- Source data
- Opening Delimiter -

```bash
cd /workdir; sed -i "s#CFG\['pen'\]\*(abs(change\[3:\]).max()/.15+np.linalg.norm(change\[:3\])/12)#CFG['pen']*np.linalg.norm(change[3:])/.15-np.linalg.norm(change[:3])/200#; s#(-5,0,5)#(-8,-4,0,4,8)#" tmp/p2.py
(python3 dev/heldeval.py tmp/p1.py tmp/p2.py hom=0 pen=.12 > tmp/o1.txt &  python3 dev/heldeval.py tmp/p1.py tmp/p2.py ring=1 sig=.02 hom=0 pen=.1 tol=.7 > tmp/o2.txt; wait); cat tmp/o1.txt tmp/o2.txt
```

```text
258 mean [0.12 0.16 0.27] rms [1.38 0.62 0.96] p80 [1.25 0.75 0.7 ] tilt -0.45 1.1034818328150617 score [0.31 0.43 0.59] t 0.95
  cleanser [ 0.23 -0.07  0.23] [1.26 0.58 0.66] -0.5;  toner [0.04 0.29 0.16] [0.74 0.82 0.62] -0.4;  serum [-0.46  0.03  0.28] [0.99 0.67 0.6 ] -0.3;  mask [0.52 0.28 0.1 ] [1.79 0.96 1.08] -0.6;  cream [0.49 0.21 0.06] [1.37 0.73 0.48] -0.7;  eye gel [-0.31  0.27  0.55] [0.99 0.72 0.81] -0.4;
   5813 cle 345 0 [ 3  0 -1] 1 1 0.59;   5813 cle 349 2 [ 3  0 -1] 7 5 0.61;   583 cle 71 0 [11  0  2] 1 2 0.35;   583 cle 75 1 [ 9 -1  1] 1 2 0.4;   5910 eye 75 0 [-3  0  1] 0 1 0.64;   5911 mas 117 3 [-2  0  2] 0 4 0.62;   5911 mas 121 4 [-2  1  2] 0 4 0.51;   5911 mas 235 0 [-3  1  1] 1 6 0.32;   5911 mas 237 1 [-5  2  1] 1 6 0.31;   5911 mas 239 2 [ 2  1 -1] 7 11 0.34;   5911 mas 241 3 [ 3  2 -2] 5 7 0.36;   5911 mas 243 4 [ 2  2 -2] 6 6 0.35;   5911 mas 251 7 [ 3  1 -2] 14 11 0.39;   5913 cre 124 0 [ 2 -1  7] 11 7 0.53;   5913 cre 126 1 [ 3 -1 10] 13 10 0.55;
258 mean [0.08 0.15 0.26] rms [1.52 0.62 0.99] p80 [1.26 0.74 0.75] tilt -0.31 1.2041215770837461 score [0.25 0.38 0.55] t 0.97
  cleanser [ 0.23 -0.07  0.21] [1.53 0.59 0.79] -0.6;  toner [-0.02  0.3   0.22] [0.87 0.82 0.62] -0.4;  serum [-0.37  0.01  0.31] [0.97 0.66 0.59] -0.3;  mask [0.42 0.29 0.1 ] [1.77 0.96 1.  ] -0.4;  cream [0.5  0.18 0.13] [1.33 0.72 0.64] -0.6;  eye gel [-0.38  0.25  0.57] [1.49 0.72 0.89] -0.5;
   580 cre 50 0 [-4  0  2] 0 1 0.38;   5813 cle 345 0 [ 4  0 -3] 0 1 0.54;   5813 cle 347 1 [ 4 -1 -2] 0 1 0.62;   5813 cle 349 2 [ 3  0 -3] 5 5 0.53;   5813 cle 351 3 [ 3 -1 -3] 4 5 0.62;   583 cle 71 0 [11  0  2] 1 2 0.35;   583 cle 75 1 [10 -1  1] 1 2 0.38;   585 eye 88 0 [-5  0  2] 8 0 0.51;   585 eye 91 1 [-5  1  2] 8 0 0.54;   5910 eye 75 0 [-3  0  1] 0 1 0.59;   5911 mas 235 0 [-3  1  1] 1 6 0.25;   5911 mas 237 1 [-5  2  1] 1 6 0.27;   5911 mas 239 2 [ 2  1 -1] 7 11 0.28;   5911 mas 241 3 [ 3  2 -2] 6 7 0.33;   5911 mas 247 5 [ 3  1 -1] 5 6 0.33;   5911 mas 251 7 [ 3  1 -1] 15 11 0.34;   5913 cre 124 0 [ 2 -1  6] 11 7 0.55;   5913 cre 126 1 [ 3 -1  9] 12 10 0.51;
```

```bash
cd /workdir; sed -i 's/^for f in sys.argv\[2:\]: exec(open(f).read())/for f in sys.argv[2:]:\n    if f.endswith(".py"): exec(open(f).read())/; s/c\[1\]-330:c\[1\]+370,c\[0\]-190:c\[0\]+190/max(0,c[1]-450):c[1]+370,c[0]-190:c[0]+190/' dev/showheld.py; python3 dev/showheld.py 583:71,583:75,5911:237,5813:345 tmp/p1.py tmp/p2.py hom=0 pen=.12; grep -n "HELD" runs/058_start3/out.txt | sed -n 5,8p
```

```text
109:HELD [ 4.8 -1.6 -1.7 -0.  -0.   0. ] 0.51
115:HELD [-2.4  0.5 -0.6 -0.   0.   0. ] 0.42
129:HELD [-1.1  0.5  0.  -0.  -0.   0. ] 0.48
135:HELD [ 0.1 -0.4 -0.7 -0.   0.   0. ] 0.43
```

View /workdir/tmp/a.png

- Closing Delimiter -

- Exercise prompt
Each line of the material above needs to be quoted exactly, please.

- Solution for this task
```bash
cd /workdir; sed -i "s#CFG\['pen'\]\*(abs(change\[3:\]).max()/.15+np.linalg.norm(change\[:3\])/12)#CFG['pen']*np.linalg.norm(change[3:])/.15-np.linalg.norm(change[:3])/200#; s#(-5,0,5)#(-8,-4,0,4,8)#" tmp/p2.py
(python3 dev/heldeval.py tmp/p1.py tmp/p2.py hom=0 pen=.12 > tmp/o1.txt &  python3 dev/heldeval.py tmp/p1.py tmp/p2.py ring=1 sig=.02 hom=0 pen=.1 tol=.7 > tmp/o2.txt; wait); cat tmp/o1.txt tmp/o2.txt
```

```text
258 mean [0.12 0.16 0.27] rms [1.38 0.62 0.96] p80 [1.25 0.75 0.7 ] tilt -0.45 1.1034818328150617 score [0.31 0.43 0.59] t 0.95
  cleanser [ 0.23 -0.07  0.23] [1.26 0.58 0.66] -0.5;  toner [0.04 0.29 0.16] [0.74 0.82 0.62] -0.4;  serum [-0.46  0.03  0.28] [0.99 0.67 0.6 ] -0.3;  mask [0.52 0.28 0.1 ] [1.79 0.96 1.08] -0.6;  cream [0.49 0.21 0.06] [1.37 0.73 0.48] -0.7;  eye gel [-0.31  0.27  0.55] [0.99 0.72 0.81] -0.4;
   5813 cle 345 0 [ 3  0 -1] 1 1 0.59;   5813 cle 349 2 [ 3  0 -1] 7 5 0.61;   583 cle 71 0 [11  0  2] 1 2 0.35;   583 cle 75 1 [ 9 -1  1] 1 2 0.4;   5910 eye 75 0 [-3  0  1] 0 1 0.64;   5911 mas 117 3 [-2  0  2] 0 4 0.62;   5911 mas 121 4 [-2  1  2] 0 4 0.51;   5911 mas 235 0 [-3  1  1] 1 6 0.32;   5911 mas 237 1 [-5  2  1] 1 6 0.31;   5911 mas 239 2 [ 2  1 -1] 7 11 0.34;   5911 mas 241 3 [ 3  2 -2] 5 7 0.36;   5911 mas 243 4 [ 2  2 -2] 6 6 0.35;   5911 mas 251 7 [ 3  1 -2] 14 11 0.39;   5913 cre 124 0 [ 2 -1  7] 11 7 0.53;   5913 cre 126 1 [ 3 -1 10] 13 10 0.55;
258 mean [0.08 0.15 0.26] rms [1.52 0.62 0.99] p80 [1.26 0.74 0.75] tilt -0.31 1.2041215770837461 score [0.25 0.38 0.55] t 0.97
  cleanser [ 0.23 -0.07  0.21] [1.53 0.59 0.79] -0.6;  toner [-0.02  0.3   0.22] [0.87 0.82 0.62] -0.4;  serum [-0.37  0.01  0.31] [0.97 0.66 0.59] -0.3;  mask [0.42 0.29 0.1 ] [1.77 0.96 1.  ] -0.4;  cream [0.5  0.18 0.13] [1.33 0.72 0.64] -0.6;  eye gel [-0.38  0.25  0.57] [1.49 0.72 0.89] -0.5;
   580 cre 50 0 [-4  0  2] 0 1 0.38;   5813 cle 345 0 [ 4  0 -3] 0 1 0.54;   5813 cle 347 1 [ 4 -1 -2] 0 1 0.62;   5813 cle 349 2 [ 3  0 -3] 5 5 0.53;   5813 cle 351 3 [ 3 -1 -3] 4 5 0.62;   583 cle 71 0 [11  0  2] 1 2 0.35;   583 cle 75 1 [10 -1  1] 1 2 0.38;   585 eye 88 0 [-5  0  2] 8 0 0.51;   585 eye 91 1 [-5  1  2] 8 0 0.54;   5910 eye 75 0 [-3  0  1] 0 1 0.59;   5911 mas 235 0 [-3  1  1] 1 6 0.25;   5911 mas 237 1 [-5  2  1] 1 6 0.27;   5911 mas 239 2 [ 2  1 -1] 7 11 0.28;   5911 mas 241 3 [ 3  2 -2] 6 7 0.33;   5911 mas 247 5 [ 3  1 -1] 5 6 0.33;   5911 mas 251 7 [ 3  1 -1] 15 11 0.34;   5913 cre 124 0 [ 2 -1  6] 11 7 0.55;   5913 cre 126 1 [ 3 -1  9] 12 10 0.51;
```

```bash
cd /workdir; sed -i 's/^for f in sys.argv\[2:\]: exec(open(f).read())/for f in sys.argv[2:]:\n    if f.endswith(".py"): exec(open(f).read())/; s/c\[1\]-330:c\[1\]+370,c\[0\]-190:c\[0\]+190/max(0,c[1]-450):c[1]+370,c[0]-190:c[0]+190/' dev/showheld.py; python3 dev/showheld.py 583:71,583:75,5911:237,5813:345 tmp/p1.py tmp/p2.py hom=0 pen=.12; grep -n "HELD" runs/058_start3/out.txt | sed -n 5,8p
```

```text
109:HELD [ 4.8 -1.6 -1.7 -0.  -0.   0. ] 0.51
115:HELD [-2.4  0.5 -0.6 -0.   0.   0. ] 0.42
129:HELD [-1.1  0.5  0.  -0.  -0.   0. ] 0.48
135:HELD [ 0.1 -0.4 -0.7 -0.   0.   0. ] 0.43
```

View /workdir/tmp/a.png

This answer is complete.